Death rates from leukaemia among people of all ages in Europe are falling, according to the latest predictions for European cancer deaths in 2016, published in the leading cancer journal Annals of Oncology.
The study shows that falls in leukaemia death rates will be greatest among children and young adults of both sexes. Between 2009 and 2016 death rates from leukaemia among children aged 0-14 will fall by 38% in boys and 20% in girls, and by 26% and 22% in young men and women respectively, aged between 15-44. Among men and women aged 45-69 the death rates will fall by 19%.
The authors of the study say that improvements in management, multi-drug chemotherapy, immunotherapies, stem cell transplants, radiotherapy and treatments that have less toxic side-effects have all contributed to the improvement in survival from leukaemia.
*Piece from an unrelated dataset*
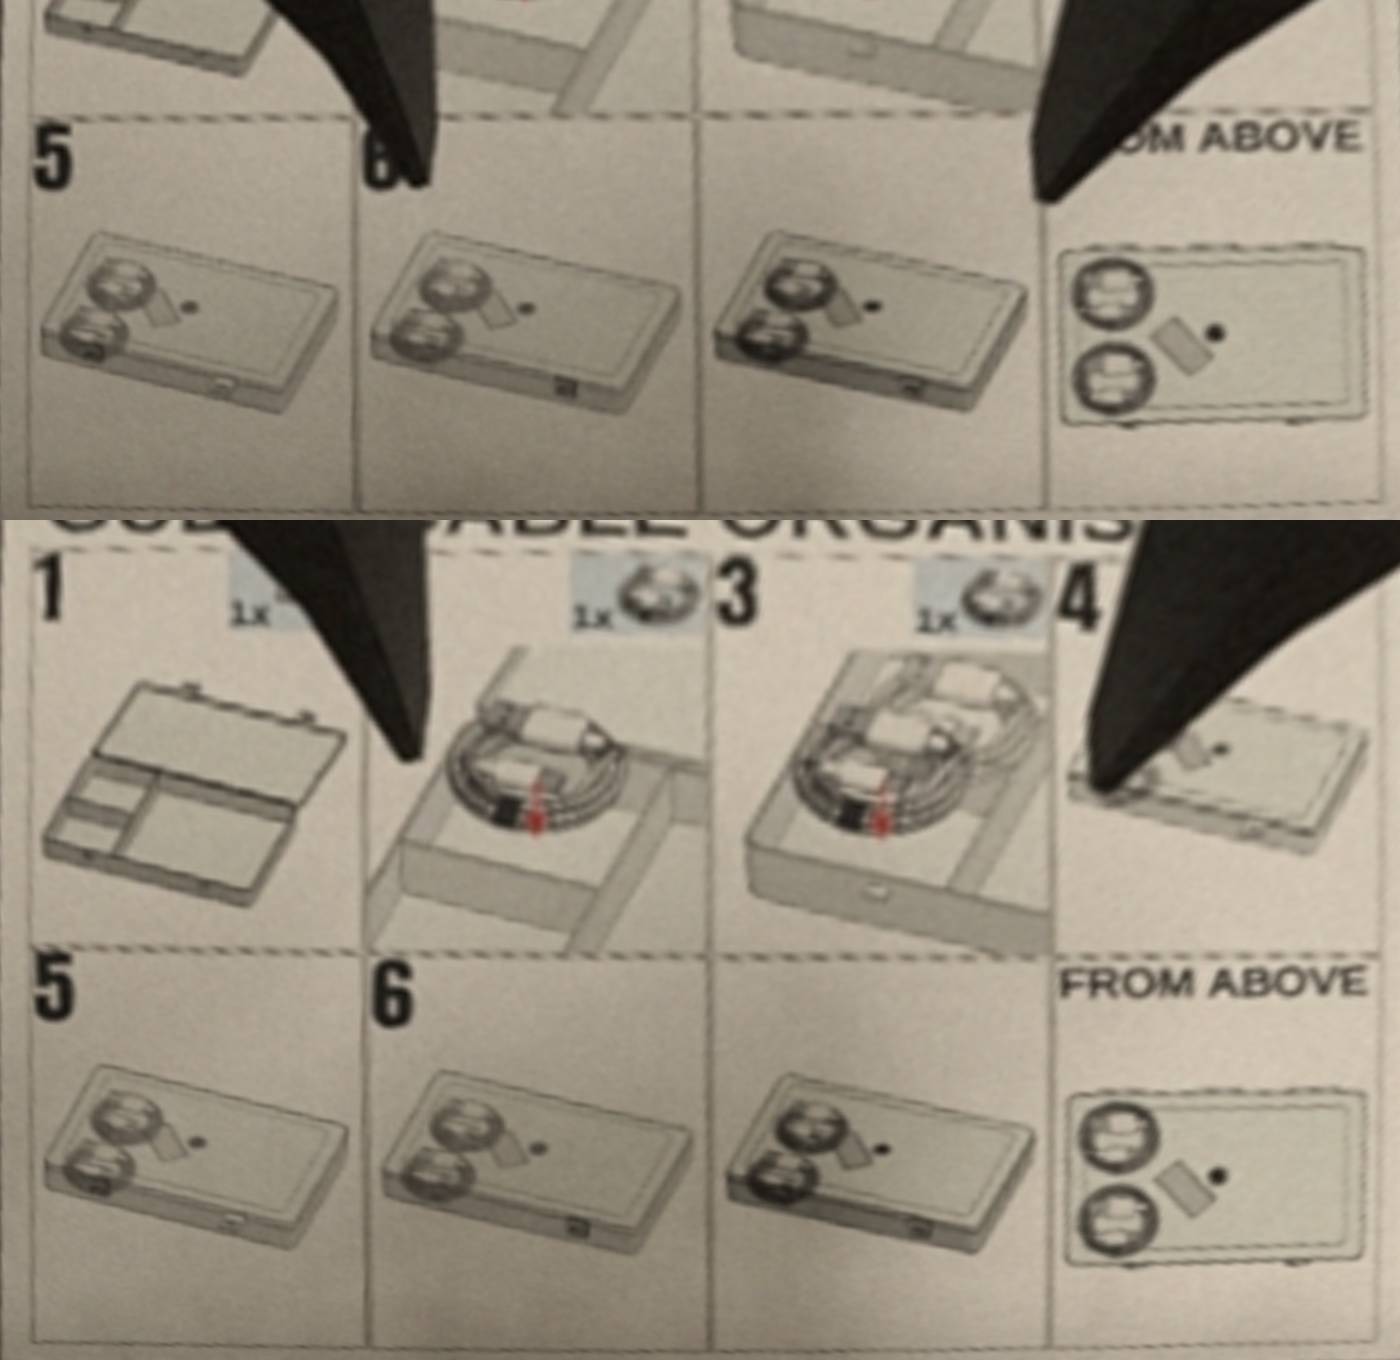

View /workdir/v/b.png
However, some leukaemias remain hard to treat successfully, particularly those that are more common in adults and the elderly.
Acute lymphoblastic leukaemia is most frequent in children, adolescents and young adults, and it has a five-year survival rate of over 90%. Stem cell transplants and new chemotherapy treatments have improved survival in acute myelogenous leukaemia, which is relatively common in adults and the elderly. However, chronic lymphocytic leukaemia (CLL), which is more common in the elderly, is difficult to cure, although long-term survival has been achieved in chronic myeloid leukaemia due to the introduction of tyrosine kinase inhibitors (drugs that block signals promoting cancer cell growth).
Carlo La Vecchia (MD), Professor at the Faculty of Medicine, University of Milan (Italy), one of the study authors, said: "Predictions of death rates from leukaemia are complicated by the fact that leukaemias are a varied collection of blood cancers, with some being more treatable than others. However, the important falls in overall death rates from this group of diseases are very encouraging and are a testament to the hard work of researchers and clinicians in developing and implementing better diagnosis and treatments. We do not understand much about the causes of leukaemias, and so more research is needed in this area."
The study by researchers in Italy, Switzerland and the USA looked at cancer rates in the EU 28 member states as a whole and also in the six largest countries - France, Germany, Italy, Poland, Spain and the UK - for all cancers, and, individually, for stomach, intestines, pancreas, lung, prostate, breast, uterus (including cervix) and leukaemias for men and women. This is the sixth consecutive year the researchers have published these predictions and there are encouraging downward trends in deaths from most cancers.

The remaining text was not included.